Antibody tests. These tests indicate if your body has begun to fight off infection. One such test, sometimes called an ELISA, indicates if your body has produced antibodies against the anthrax bacteria. When you become infected with anything your body produces antibodies that help fight off the infection. If you have antibodies against the anthrax bacteria, and you were never exposed to it before, it would indicate that you are infected. 

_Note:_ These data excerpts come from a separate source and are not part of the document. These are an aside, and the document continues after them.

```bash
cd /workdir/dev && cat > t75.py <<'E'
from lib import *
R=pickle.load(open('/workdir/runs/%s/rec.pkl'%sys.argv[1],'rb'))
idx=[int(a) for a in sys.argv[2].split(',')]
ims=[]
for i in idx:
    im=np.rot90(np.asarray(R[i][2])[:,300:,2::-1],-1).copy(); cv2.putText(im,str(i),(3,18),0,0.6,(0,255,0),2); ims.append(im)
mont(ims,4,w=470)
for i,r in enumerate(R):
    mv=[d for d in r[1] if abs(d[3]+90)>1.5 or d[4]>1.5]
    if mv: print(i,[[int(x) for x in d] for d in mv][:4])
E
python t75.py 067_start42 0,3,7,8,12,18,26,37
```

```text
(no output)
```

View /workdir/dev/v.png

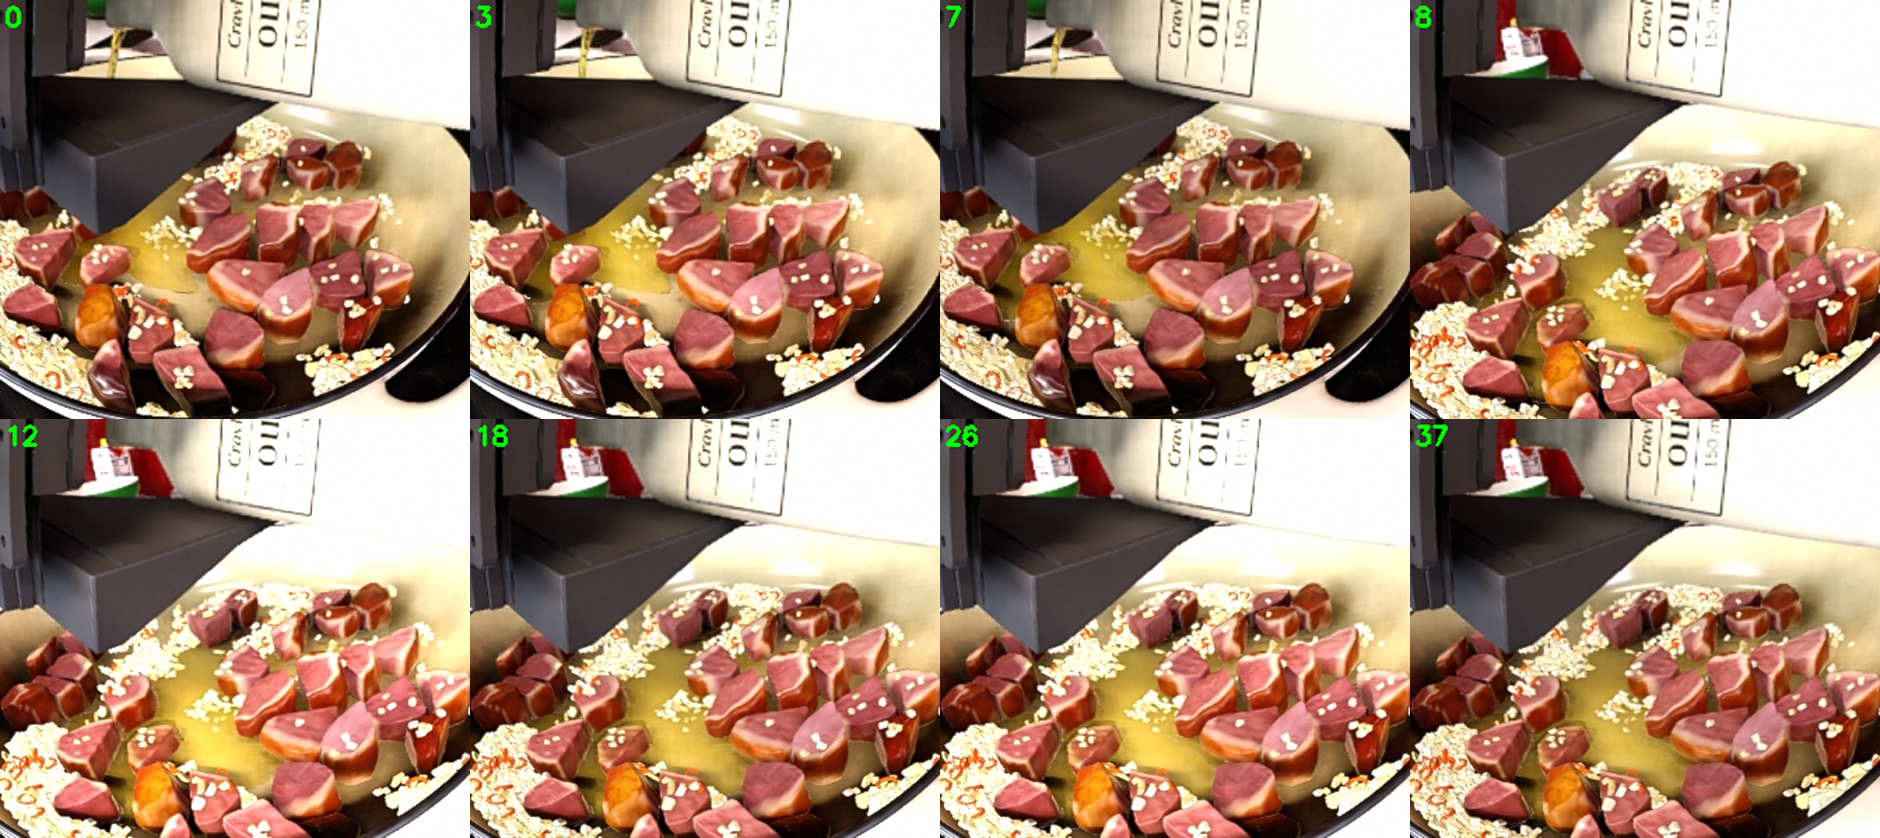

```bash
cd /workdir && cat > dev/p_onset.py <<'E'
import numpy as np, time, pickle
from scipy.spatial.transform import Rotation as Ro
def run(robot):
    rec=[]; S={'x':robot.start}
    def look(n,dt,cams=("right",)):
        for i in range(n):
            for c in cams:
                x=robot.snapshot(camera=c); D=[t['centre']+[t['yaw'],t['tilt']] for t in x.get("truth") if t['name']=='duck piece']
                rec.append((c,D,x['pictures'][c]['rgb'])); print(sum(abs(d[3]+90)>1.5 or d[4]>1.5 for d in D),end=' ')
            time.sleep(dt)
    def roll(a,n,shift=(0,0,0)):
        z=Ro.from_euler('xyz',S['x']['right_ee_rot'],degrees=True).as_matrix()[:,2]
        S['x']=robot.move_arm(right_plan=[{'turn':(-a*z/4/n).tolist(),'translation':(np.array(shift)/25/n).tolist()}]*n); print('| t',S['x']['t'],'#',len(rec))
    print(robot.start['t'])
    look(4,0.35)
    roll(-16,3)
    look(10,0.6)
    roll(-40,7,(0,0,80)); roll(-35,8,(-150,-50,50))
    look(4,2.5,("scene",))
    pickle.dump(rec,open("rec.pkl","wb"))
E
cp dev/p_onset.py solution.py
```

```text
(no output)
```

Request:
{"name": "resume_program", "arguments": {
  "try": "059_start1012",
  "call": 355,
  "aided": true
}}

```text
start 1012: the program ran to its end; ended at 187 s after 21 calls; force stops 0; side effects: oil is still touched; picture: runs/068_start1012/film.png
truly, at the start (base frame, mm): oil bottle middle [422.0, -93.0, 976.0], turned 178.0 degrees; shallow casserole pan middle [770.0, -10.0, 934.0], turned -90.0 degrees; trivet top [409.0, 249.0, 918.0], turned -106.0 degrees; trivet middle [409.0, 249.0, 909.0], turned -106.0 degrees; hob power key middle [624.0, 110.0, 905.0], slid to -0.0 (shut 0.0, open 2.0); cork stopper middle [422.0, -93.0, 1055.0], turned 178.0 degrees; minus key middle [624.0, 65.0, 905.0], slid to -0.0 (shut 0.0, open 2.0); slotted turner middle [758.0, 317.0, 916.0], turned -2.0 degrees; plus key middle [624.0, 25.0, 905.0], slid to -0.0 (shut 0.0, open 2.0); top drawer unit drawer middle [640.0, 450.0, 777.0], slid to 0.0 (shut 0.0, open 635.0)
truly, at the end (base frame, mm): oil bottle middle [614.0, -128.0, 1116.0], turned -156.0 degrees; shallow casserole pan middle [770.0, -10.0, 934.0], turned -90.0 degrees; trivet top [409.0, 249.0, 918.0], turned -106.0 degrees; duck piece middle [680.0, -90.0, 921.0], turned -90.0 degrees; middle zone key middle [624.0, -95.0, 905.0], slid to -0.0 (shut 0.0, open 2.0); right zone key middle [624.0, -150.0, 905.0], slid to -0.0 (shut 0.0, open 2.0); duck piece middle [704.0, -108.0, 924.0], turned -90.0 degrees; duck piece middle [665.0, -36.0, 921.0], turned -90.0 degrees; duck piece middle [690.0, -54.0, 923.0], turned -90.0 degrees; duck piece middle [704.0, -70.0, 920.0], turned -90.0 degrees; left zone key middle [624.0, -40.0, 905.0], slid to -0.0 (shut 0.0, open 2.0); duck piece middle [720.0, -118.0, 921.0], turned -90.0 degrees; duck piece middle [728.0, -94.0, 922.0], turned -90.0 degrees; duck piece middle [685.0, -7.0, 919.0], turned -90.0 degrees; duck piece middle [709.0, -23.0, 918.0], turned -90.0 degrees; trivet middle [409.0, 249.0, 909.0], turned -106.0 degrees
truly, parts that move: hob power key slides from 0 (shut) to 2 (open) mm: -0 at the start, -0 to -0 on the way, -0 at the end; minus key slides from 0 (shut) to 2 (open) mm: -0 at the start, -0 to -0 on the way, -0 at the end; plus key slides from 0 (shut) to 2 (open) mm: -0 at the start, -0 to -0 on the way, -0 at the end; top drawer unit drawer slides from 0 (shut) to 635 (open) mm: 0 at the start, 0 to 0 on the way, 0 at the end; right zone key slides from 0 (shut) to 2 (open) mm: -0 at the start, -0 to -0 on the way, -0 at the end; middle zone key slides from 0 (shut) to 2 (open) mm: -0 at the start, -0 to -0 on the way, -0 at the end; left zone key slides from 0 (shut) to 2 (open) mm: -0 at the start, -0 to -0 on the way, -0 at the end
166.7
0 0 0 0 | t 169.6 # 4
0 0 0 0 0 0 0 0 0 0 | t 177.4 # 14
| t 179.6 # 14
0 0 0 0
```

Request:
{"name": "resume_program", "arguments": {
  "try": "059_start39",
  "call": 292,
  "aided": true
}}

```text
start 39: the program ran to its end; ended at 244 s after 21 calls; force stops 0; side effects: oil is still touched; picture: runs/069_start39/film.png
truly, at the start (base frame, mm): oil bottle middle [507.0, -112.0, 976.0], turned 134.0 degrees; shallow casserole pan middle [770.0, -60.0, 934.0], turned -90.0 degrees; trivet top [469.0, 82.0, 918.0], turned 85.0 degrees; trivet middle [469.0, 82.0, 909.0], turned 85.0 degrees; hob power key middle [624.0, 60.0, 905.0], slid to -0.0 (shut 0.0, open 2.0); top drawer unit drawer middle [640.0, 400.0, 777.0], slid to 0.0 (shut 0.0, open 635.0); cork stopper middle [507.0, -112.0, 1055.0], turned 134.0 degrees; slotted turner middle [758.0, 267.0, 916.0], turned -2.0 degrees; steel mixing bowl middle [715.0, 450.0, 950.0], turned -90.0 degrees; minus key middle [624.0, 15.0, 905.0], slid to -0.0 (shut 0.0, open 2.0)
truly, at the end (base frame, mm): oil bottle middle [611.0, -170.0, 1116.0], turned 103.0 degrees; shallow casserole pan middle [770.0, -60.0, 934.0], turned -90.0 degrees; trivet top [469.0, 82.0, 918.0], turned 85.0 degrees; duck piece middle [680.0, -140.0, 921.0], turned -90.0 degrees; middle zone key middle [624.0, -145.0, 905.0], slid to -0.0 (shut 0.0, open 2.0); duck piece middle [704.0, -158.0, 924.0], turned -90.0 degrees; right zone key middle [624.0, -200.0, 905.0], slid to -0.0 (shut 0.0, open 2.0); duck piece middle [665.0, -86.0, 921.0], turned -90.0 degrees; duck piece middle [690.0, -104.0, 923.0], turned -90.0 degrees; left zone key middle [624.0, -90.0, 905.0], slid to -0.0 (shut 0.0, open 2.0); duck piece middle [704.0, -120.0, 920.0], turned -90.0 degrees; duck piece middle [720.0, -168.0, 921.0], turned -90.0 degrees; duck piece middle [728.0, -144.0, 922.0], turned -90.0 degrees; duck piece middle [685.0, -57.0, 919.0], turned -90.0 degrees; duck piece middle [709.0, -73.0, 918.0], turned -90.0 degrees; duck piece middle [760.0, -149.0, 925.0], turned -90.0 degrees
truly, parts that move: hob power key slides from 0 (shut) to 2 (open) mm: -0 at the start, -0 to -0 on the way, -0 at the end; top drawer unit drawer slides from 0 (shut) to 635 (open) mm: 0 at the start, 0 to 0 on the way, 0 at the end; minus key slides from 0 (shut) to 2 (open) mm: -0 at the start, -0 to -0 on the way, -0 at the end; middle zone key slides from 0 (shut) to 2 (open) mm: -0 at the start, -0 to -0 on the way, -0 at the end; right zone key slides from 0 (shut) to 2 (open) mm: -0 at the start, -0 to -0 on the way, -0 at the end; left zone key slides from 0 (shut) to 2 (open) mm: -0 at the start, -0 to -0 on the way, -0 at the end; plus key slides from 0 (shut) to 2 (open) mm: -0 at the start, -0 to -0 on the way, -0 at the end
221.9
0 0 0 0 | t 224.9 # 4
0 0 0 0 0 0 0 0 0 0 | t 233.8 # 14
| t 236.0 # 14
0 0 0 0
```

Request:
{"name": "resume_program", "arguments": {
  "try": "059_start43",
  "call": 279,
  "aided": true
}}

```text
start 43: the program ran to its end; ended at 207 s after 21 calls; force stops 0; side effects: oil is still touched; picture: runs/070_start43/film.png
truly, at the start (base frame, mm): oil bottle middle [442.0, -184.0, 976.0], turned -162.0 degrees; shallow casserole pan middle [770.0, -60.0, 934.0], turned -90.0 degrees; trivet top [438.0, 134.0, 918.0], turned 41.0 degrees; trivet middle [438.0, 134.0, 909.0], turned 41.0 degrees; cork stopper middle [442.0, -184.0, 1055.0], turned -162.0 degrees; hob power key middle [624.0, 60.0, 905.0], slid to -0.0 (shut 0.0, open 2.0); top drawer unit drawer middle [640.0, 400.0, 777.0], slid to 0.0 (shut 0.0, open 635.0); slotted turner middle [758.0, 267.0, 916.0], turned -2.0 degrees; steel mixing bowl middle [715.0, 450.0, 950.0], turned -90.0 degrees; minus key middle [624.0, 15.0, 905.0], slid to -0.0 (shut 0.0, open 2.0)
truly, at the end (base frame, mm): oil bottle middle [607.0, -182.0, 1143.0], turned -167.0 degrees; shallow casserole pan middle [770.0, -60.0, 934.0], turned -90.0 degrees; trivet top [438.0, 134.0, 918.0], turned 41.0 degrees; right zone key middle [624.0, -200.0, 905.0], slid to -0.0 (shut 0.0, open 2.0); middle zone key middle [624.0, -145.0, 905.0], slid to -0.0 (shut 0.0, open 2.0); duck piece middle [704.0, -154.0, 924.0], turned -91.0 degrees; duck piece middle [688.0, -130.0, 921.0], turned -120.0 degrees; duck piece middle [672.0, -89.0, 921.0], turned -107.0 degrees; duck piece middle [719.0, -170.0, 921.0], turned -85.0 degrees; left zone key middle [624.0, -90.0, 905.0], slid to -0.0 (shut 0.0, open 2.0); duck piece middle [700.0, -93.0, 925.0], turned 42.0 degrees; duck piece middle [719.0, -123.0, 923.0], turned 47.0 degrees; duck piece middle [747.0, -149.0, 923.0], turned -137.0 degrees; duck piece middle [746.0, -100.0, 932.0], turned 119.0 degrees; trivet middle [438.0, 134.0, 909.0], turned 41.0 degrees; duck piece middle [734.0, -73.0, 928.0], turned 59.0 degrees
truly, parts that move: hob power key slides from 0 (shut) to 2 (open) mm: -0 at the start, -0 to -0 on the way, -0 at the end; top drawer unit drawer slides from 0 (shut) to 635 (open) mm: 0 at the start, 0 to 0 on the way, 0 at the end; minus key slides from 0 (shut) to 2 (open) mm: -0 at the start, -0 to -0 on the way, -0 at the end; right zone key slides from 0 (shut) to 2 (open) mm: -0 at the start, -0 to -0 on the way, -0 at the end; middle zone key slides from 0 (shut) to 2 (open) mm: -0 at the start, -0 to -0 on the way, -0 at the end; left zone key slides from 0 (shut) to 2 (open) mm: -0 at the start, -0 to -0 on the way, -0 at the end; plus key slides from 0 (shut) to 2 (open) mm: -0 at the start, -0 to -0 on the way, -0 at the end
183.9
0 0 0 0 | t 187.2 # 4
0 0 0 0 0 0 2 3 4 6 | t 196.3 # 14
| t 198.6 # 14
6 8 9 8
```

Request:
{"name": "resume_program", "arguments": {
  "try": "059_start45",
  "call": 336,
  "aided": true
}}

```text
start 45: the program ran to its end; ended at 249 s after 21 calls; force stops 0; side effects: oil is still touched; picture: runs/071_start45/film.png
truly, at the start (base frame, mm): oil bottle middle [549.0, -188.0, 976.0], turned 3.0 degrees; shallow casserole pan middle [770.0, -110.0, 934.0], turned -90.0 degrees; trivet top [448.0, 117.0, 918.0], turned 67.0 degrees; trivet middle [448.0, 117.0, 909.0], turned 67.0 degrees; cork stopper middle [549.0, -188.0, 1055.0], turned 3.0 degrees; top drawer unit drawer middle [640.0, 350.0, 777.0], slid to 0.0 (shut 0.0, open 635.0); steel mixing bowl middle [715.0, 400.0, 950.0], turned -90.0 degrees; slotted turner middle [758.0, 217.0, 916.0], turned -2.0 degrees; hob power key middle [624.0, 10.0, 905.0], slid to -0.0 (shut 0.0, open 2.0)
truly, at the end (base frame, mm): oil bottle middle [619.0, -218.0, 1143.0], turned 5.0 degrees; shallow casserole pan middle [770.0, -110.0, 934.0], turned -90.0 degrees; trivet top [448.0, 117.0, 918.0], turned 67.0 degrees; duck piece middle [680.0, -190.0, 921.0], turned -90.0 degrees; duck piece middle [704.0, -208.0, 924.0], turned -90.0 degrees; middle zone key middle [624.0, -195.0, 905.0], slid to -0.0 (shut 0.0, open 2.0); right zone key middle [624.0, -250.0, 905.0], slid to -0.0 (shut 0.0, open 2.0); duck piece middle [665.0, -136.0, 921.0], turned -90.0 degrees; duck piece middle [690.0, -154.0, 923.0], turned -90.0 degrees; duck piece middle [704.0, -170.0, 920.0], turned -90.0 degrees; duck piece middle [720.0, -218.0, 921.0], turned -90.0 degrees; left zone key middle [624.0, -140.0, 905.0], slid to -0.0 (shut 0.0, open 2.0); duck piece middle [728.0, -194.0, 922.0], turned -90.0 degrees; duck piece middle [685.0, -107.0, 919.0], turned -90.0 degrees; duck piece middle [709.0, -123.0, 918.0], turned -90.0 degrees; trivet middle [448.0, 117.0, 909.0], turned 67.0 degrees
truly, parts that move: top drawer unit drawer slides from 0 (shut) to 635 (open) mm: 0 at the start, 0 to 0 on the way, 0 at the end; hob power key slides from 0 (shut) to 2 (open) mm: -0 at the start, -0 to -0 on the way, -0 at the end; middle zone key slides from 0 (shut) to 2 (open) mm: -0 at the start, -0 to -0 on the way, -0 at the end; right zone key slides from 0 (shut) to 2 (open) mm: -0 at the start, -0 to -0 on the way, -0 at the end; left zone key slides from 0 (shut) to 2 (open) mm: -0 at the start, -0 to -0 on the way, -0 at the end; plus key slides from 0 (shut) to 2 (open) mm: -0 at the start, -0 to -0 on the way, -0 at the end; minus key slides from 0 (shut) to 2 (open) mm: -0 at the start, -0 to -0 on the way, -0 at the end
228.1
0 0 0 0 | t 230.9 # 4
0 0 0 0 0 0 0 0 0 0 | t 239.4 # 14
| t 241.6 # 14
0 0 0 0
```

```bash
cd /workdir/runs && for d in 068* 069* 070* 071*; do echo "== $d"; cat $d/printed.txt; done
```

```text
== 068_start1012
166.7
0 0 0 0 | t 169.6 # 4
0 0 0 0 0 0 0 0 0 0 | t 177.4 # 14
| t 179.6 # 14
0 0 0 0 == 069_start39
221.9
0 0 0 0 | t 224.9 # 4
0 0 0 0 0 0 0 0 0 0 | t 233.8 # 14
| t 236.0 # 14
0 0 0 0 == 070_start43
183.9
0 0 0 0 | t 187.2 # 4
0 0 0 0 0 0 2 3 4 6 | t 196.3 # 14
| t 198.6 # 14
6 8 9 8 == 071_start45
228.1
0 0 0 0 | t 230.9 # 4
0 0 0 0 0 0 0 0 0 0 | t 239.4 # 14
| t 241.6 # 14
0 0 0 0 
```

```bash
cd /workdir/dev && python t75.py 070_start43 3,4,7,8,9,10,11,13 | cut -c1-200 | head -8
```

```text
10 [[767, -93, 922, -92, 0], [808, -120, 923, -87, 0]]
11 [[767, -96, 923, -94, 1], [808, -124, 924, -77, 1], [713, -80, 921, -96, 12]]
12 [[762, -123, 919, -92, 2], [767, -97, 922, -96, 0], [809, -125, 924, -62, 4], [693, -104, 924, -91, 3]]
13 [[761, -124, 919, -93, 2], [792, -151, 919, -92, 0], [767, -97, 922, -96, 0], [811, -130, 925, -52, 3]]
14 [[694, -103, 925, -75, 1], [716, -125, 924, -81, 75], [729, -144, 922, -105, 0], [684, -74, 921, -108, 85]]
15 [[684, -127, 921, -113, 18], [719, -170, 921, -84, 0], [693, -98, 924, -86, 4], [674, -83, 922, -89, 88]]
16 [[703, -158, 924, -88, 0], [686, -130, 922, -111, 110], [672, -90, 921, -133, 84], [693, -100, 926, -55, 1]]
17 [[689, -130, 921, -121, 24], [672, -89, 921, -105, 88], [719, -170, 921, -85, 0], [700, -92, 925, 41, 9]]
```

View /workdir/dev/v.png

Microscopy. Anthrax bacteria have many distinguishing physical characteristics that scientists use to identify them from other types of bacteria under the microscope. For example, the anthrax are shaped like small rods, are non-motile, meaning they do not move around on their own, and are can be stained by certain dyes. 

DNA fingerprinting. This test is usually done after all the others to find out the specific type of anthrax bacteria involved. By closely scrutinizing the bacteria's DNA, scientists can determine if two anthrax samples originate from the same strain. For fingerprinting, labs use PCR technology as well as other genetic techniques to study bacterial genes. Each bacterium has its own unique DNA fingerprint. By sequencing certain genes scientists can compare samples to an existing library of anthrax bacteria sequences. Figuring out where a bacterium came from can very difficult, especially if it turns out to be a strain commonly found in research institutions.